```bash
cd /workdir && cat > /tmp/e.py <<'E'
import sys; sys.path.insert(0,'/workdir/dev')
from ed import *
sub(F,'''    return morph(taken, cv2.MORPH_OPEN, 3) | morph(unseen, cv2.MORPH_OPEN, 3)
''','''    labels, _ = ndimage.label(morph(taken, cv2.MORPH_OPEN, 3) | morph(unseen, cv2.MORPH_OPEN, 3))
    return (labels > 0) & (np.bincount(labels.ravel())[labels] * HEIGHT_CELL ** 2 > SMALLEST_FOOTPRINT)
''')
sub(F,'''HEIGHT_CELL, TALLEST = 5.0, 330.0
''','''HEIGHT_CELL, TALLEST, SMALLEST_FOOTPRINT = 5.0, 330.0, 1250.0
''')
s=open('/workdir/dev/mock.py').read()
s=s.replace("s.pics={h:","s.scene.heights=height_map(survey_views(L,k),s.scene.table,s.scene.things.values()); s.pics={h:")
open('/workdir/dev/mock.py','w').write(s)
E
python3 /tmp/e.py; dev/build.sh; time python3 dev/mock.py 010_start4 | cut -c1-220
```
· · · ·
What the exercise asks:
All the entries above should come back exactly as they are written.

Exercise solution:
```bash
cd /workdir && cat > /tmp/e.py <<'E'
import sys; sys.path.insert(0,'/workdir/dev')
from ed import *
sub(F,'''    return morph(taken, cv2.MORPH_OPEN, 3) | morph(unseen, cv2.MORPH_OPEN, 3)
''','''    labels, _ = ndimage.label(morph(taken, cv2.MORPH_OPEN, 3) | morph(unseen, cv2.MORPH_OPEN, 3))
    return (labels > 0) & (np.bincount(labels.ravel())[labels] * HEIGHT_CELL ** 2 > SMALLEST_FOOTPRINT)
''')
sub(F,'''HEIGHT_CELL, TALLEST = 5.0, 330.0
''','''HEIGHT_CELL, TALLEST, SMALLEST_FOOTPRINT = 5.0, 330.0, 1250.0
''')
s=open('/workdir/dev/mock.py').read()
s=s.replace("s.pics={h:","s.scene.heights=height_map(survey_views(L,k),s.scene.table,s.scene.things.values()); s.pics={h:")
open('/workdir/dev/mock.py','w').write(s)
E
python3 /tmp/e.py; dev/build.sh; time python3 dev/mock.py 010_start4 | cut -c1-220
```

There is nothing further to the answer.